Hast du alle Glückwunschanrufe entgegen genommen?

Ja, nur die Facetime-Anrufe nicht (lacht).

Wie vielen Leuten hast du von deiner Teilnahme erzählt – und wie vielen musstest du es verheimlichen?

Verheimlichen? Sicher sieben Milliarden (lacht). Und vier Leuten habe ich es gesagt. Das ist ja auch das Ziel der Sache, dass du es so wenigen Menschen wie möglich verrätst. Mir war auch wichtig, meine Freunde nicht in eine blöde Situation zu bringen. Wäre ich länger in der Show geblieben, und die Eingeweihten wären gefragt worden, ob ich nicht der Dalmatiner bin, hätten sie lügen müssen. Und meine Freunde können sehr schlecht lügen.

Bist du enttäuscht, dass du die Show als Erste verlassen musstest?

Es ist natürlich schade. Aber jetzt kann ich es mir einfach jeden Dienstagabend auf dem Sofa ansehen.

Im Hinweis-Clip wurde bereits angedeutet, dass das Diva-Dalmatiner-Kostüm nicht deinem Charakter entspricht.

Ja, darum geht es ja bei "The Masked Singer": Du musst raten, wer unter der Maske steckt. Wenn ich auf die Bühne komme und alle sagen, klar, das ist die Heinzmann – dann muss ich mir auch kein Dalmatiner-Kostüm anziehen. Und ich musste meine Stimme verstellen, was mir nicht leichtfiel.

Welche Hinweise waren im Indizen-Video noch versteckt?

Es war eine Zeitschrift zu erkennen, die gleich drei Hinweise auf einmal enthalten hat: Erstens lese ich sehr gerne. Und dann war in der Headline zu sehen: "Das 12-Seiten-Interview". Vor genau einer Woche vor zwölf Jahren habe ich mein erstes Album veröffentlicht. Und dann stand dort noch: "Der Dalmatiner ganz ungeschminkt". Wer mich kennt, weiß, dass ich kaum Schminke benutze.

Keiner aus dem prominenten Rateteam hat deinen Namen genannt. Siehst du das als Triumph?

Total! Ich habe mein Ziel erfüllt. Hätte ich meine Stimme nicht verstellt, hätte mich Rea Garvey auch sofort erkannt. Wir waren vor fünf Jahren zusammen auf Tour, haben jeden Abend gemeinsam einen Song gesungen. Das wäre nach dem ersten Ton vorbei gewesen.

"Die Jury hat sich von meinem Charakter, meinem Kostüm blenden lassen"

Du wurdest von Ruth Moschner, Carolin Kebekus und Rea Garvey für Judith Williams oder Désirée Nick gehalten, die beide mehrere Jahrzehnte älter sind als du. Wie stehst du zu diesen Vergleichen?
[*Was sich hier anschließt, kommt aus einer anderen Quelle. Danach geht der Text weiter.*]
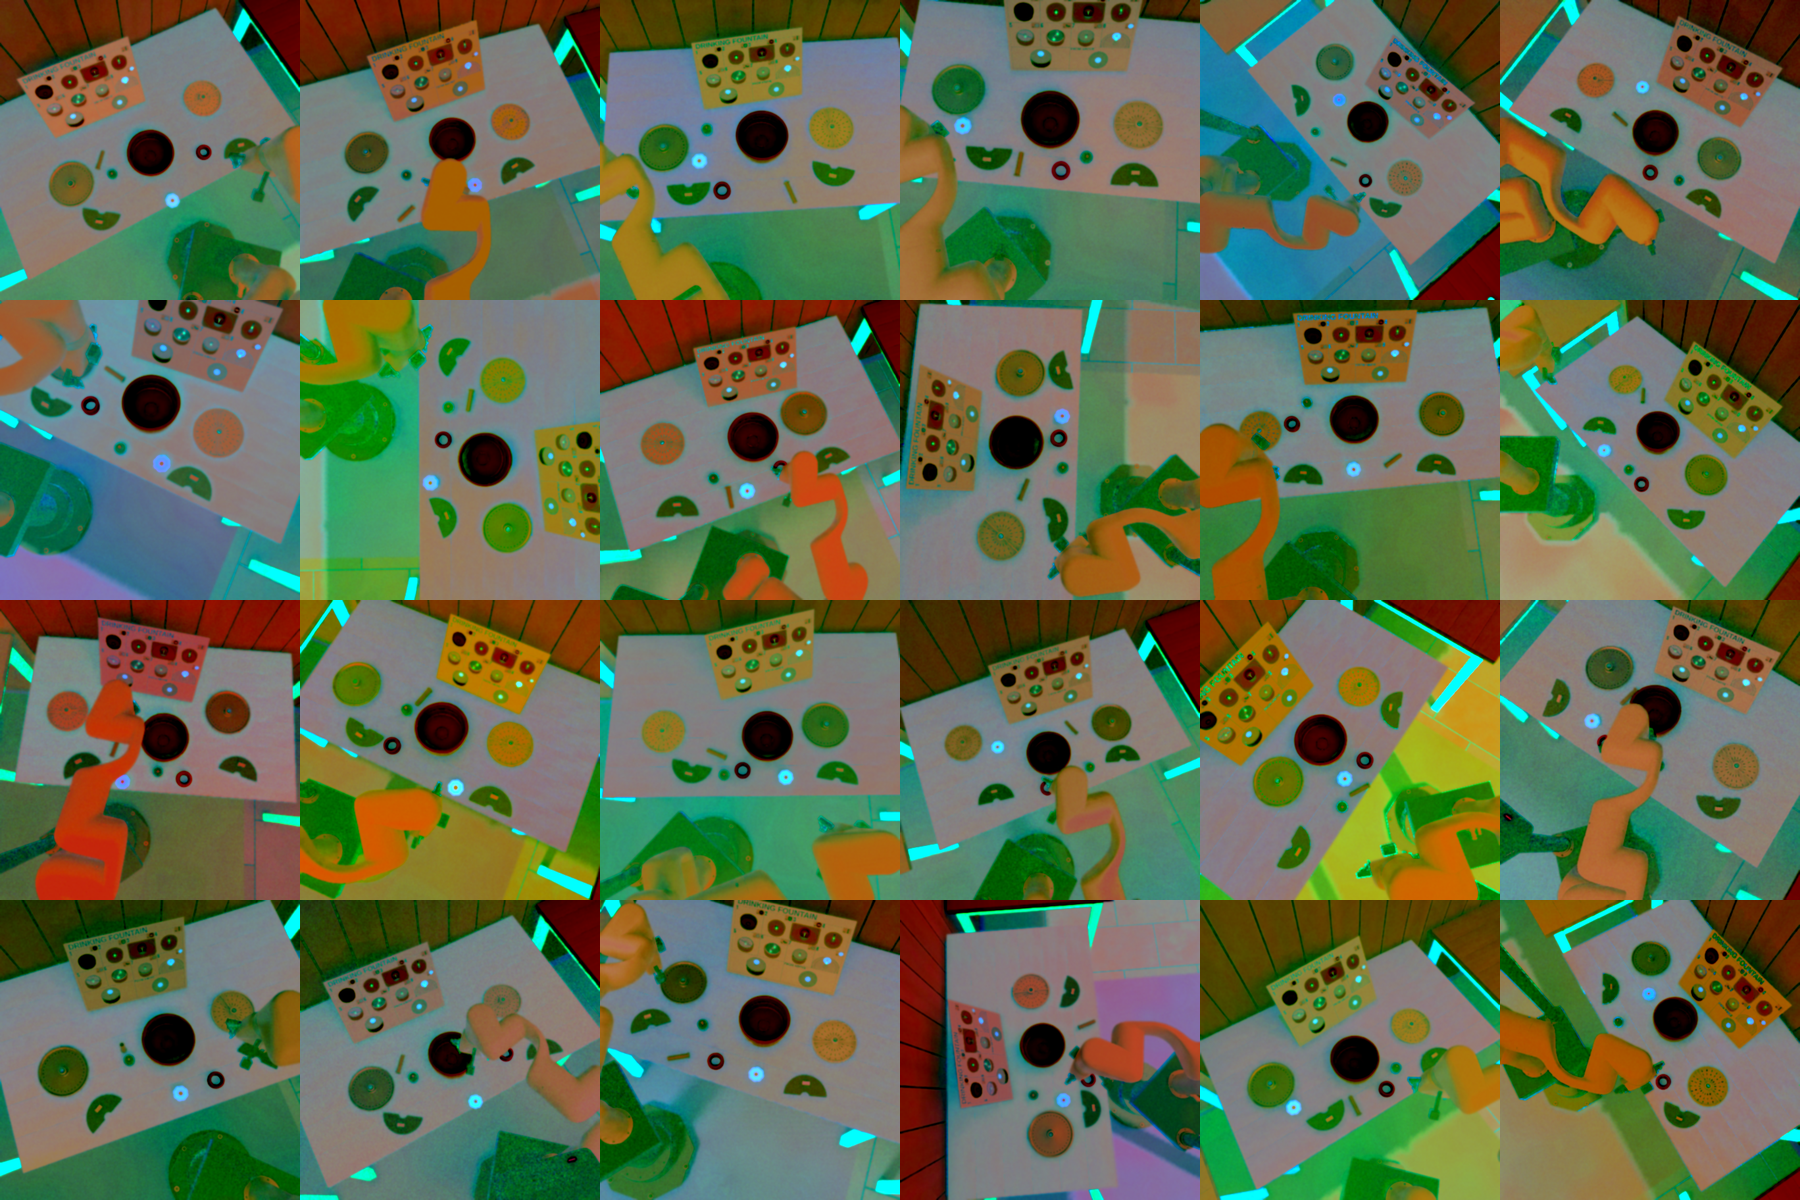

Ich glaube, die Jury hat sich von meinem Charakter, meinem Kostüm blenden lassen. Und wenn man sich erst einmal eingeschossen hat, hört man auch nicht mehr genau hin. Ich glaube auch, da ich meine Stimme so verstellt habe, konnte man auch mein Alter nicht mehr richtig einschätzen. Und wenn ich diese Namen höre, muss ich nicht beleidigt sein. Heidi Klum ist ja auch genannt worden. Und das ist ein absolutes Kompliment.

ProSieben zeigt "The Masked Singer" immer dienstags um 20.15 Uhr.